Foreign Investment in Vietnam
In Vietnam, the most direct route to modernization is tried and true: using other people’s money to build new factories and roads. Communist leaders are soliciting foreign direct investment (FDI) to transform the Southeast Asian nation into a new manufacturing hub. They also are using FDI to build a new transportation infrastructure for their 93 million people. But now they’re realizing the limitations of their dependency on foreigners. FDI fuels Vietnam’s modernization today.

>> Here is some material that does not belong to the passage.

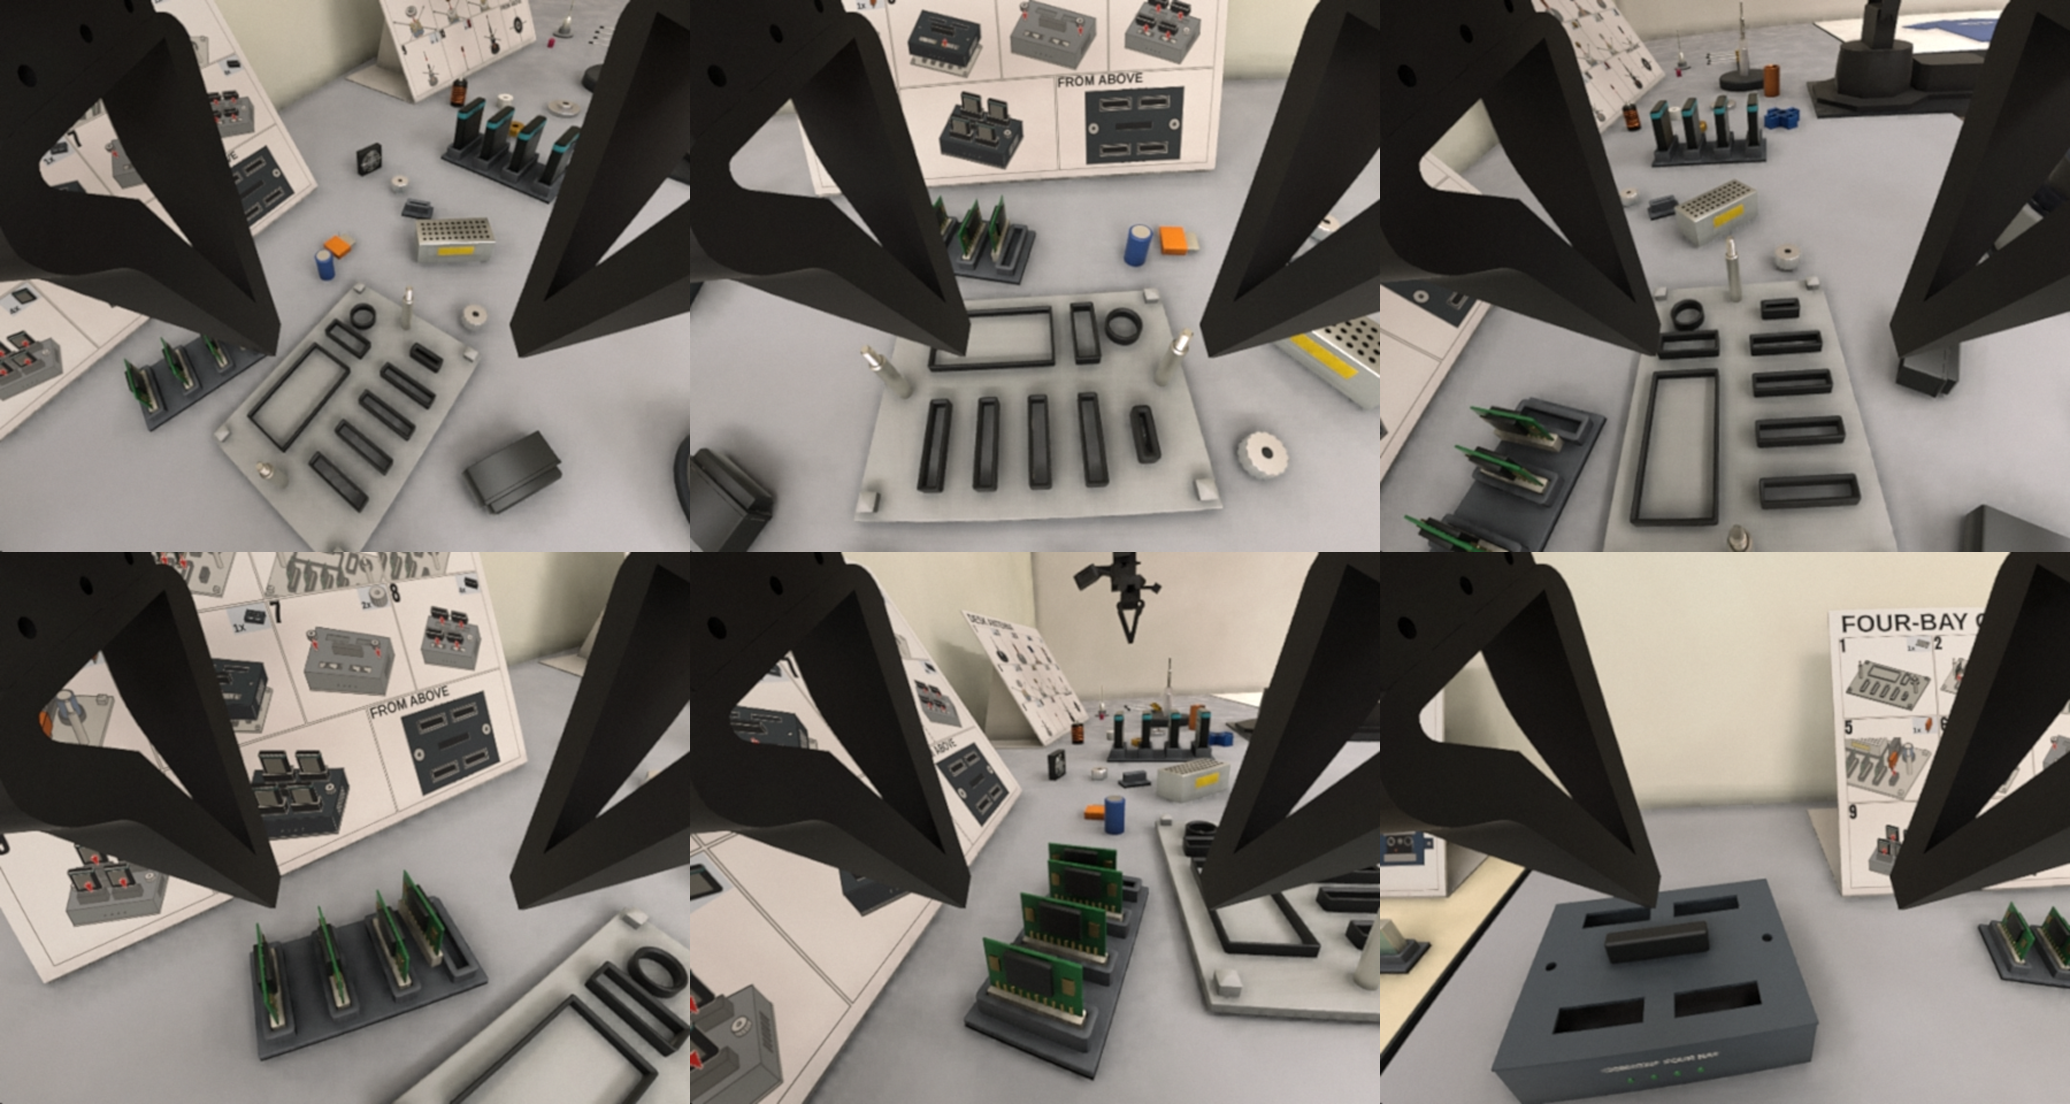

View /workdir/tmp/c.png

Tomorrow, if the money from abroad dries up, will infrastructure development come to an end at the same time?
In January, analysts at London-based Standard Chartered Bank, a prominent lender in emerging markets, released a report with a rosy outlook for Vietnam. They cited plans by corporations from South Korea, Hong Kong, and Taiwan to increase their FDI in Vietnam. The analysts predicted that, in 2016, the nation’s economy would reach a growth rate of 6.9 percent, an increase from the previous year’s 6.7 percent, which represented a 5-year high. In Asia only India’s economy was growing at a faster pace, according to the analysts.
Vietnam’s Modernization
The electronics giant, Samsung, by itself is a primary reason that Vietnam has made such rapid progress in the manufacturing of cell phones and household electronics. The company has invested more than $10 billion into its factories on Vietnamese soil. Two years ago, Samsung accounted for 20 percent of the value of Vietnam’s exports.
Also last January, the Japanese government announced a direct loan of $800 million for three transportation projects on Vietnamese soil. It was only the latest in a series of pledges by Japanese officials to the Vietnamese. It raised the total amount of Tokyo’s pledges for fiscal year 2015 to $2.5 billion, a three-fold jump from $850 million in FY 2014. As Vietnam’s biggest sponsor, Japan has issued development loans of $22 billion to the Southeast Asian nation since 1992.
But all of the money flowing into Vietnam still isn’t enough for the Herculean task at hand in the undeveloped nation. In March, officials in Hanoi, the nation’s capital, announced they had arranged funding for only half of their needed infrastructure projects, mainly a new metro system in both Ho Chi Minh City and Hanoi. If they couldn’t borrow more money from other, industrialized nations, communist party leaders said, then they would have to scale back their plans. FDI fuels modernization today, but tomorrow it would be forced onto a slow track.